In this study, we evaluated two traits based on elementary performances (BTR and AFH) and one trait based on a summarized performance (HL). The heritability estimates for M2_AFH and M2_BTR (the best-fit models for AFH and BTR) are low but similar to those reported for traits related to jumping performance based on elementary performances (Table 1). For BTR, the heritability estimates range from 0.06 to 0.09 and are consistent with those reported for Belgian sport horses by Janssens et al. [3], which range from 0.02 to 0.10 although neither Z horses nor a rider effect were included (Table 1). M2_AFH presents a higher heritability estimate (0.12) than M2_BTR but it is still lower than the estimate obtained with M1_HL (0.39). With M1_HL the heritability estimate is a little higher than the range of estimates for the “highest level achieved in a career” traits found in the literature (from 0.10 to 0.36, see Table 1). The genetic correlations estimated between the models were high (0.60) to very high (0.99) (Table 6). The highest genetic correlations (rg = 0.99) were found between M1_AFH and M1_HL and between M2_AFH and M1_HL. The fact that M1_BTR and M2_BTR differentiate the intra- from the inter-competition variability only because an event effect was added to account for the level of competitors may be the reason why they generally had lower genetic correlations with M1_AFH (rg = 0.68 and 0.69), M2_AFH (rg = 0.60 and 0.72) and M1_HL (rg = 0.68 and 0.92). The Spearman rank correlations between the stallions’ EBV (approved and young stallions) (0.88 and 0.71 for M2_AFH and M1_HL and only 0.69 and 0.49 for M2_AFH and M2_BTR) also show that taking fence height and not only ranking into consideration results in a higher correlation between EBV for M2_AFH and M1_HL compared to the (lower) correlations with the EBV for M2_BTR.

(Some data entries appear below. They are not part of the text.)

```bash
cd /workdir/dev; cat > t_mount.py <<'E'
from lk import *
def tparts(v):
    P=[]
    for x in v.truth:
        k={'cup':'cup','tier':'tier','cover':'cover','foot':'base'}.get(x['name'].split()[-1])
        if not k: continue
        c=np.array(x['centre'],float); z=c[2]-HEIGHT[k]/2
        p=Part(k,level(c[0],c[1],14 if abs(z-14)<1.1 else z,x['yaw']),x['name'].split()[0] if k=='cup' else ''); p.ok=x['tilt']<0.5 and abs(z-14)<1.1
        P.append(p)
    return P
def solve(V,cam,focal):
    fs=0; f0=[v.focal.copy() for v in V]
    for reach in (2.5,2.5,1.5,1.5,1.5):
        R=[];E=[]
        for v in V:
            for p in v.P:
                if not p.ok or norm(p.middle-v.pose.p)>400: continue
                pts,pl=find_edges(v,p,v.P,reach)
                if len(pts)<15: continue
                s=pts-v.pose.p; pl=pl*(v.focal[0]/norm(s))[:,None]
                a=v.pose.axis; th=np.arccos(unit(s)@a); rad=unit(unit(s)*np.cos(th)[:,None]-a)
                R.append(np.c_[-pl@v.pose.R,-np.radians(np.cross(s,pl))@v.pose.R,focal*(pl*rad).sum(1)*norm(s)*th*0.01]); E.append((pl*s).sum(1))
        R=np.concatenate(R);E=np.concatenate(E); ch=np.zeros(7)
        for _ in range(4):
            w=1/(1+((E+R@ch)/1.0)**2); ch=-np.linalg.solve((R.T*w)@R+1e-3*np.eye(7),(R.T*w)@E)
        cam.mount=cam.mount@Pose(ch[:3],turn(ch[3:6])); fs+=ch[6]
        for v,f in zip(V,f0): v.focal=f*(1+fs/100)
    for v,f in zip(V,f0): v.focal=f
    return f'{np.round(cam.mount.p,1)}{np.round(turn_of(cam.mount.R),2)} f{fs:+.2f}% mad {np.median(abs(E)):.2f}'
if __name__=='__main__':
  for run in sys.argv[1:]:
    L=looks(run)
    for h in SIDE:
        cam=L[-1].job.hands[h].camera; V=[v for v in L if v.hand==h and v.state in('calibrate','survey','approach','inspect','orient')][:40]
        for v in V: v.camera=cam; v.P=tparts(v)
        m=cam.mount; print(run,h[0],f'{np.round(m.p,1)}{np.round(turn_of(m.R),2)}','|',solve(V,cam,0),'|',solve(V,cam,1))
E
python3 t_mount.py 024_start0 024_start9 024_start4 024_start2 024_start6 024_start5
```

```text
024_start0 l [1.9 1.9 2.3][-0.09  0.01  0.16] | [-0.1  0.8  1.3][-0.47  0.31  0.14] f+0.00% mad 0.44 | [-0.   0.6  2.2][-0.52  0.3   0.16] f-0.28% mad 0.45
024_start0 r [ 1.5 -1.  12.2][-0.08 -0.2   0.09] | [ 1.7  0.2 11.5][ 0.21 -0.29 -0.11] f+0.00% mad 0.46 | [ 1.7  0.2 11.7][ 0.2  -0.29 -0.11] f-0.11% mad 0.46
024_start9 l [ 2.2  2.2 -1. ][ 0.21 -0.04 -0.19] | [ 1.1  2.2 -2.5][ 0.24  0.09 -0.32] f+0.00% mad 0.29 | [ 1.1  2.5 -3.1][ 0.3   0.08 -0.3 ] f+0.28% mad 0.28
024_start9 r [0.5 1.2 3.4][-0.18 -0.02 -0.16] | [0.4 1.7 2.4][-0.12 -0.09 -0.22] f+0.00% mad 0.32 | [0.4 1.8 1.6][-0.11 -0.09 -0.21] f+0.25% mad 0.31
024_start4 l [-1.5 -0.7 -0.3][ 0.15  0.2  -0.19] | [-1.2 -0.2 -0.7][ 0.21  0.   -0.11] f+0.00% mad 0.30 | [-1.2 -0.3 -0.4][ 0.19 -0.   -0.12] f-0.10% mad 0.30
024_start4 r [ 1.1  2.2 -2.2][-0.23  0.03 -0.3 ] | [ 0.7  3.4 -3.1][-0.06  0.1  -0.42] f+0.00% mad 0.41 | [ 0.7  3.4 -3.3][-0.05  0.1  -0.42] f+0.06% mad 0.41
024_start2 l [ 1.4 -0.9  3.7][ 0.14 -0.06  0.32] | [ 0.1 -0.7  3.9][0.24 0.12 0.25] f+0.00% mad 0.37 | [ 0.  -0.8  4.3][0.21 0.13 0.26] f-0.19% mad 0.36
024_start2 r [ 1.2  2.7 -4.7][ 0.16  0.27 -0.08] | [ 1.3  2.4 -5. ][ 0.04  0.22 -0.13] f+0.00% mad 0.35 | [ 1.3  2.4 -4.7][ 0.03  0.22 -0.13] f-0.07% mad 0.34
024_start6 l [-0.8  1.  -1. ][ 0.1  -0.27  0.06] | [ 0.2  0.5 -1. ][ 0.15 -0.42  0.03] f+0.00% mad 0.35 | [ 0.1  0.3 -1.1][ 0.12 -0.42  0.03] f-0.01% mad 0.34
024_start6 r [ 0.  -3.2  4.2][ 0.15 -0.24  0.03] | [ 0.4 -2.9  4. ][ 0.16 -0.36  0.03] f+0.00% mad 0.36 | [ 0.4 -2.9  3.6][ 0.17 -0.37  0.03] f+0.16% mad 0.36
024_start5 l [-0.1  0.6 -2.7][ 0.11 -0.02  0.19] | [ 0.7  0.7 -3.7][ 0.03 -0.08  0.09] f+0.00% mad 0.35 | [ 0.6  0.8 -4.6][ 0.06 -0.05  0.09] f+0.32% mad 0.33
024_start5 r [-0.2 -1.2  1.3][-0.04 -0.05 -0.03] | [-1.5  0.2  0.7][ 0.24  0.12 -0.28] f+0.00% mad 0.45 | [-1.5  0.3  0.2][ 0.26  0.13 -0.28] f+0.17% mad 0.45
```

In Belgium, two criteria are used to publish the EBV of stallions: having an EBV accuracy higher than 0.70 and at least five offspring with own performances. Published EBV are of great interest for breeders to help make mating choices. However, both the choice of the performance trait and the structure of the model have an impact on the list of stallions that meet the criteria. The use of M2_AFH would result in the largest number of stallions (841) (Fig. 3). Hence, this model returns more information to the breeders for making mating choices than M1_HL (766) or M2_BTR (654). The stallions for which EBV can be published based on M2_AFH and M1_HL also tend to be younger than the stallions based on M2_BTR, which indicates that the EBV of the stallions reach an accuracy of 0.70 at a younger age, hence with less own performances and/or fewer offspring with own performances. Moreover, more young stallions (4 to 5 years old with own performances but without offspring) reached an EBV accuracy of 0.70 with M2_AFH than with the other models (Fig. 2). Thus, our proposed AFH model will promote the use of younger stallions, which will impact generation interval and hence genetic progress.

Extending the current model by including a rider effect and using AFH presents substantial advantages to improve a selection program. As an axis for future research, including international competition records and not only national data could be interesting to assess the reproducibility of AFH and the added value of international data to the genetic evaluation.

Conclusions

In this paper, we propose and evaluate a novel phenotype, i.e. adjusted fence height, for the genetic evaluation of show jumping performance in Warmblood horses. This phenotype combines the fence height used in a competition with the final ranking of horses in this competition, and thus differentiates the intra- from the inter-competition variability by using a novel non-arbitrary method that can be extended to any show jumping competition dataset. This new trait, used in a model that includes a rider effect is moderately correlated with the Blom-transformed ranking and strongly correlated with lifetime success (highest level achieved). In addition, the use of this phenotype results in more approved stallions with publishable EBV, more young males reaching an EBV accuracy of 0.70 and thus more information for the breeders. A revision of the current Belgian model for show jumping performance is therefore advocated.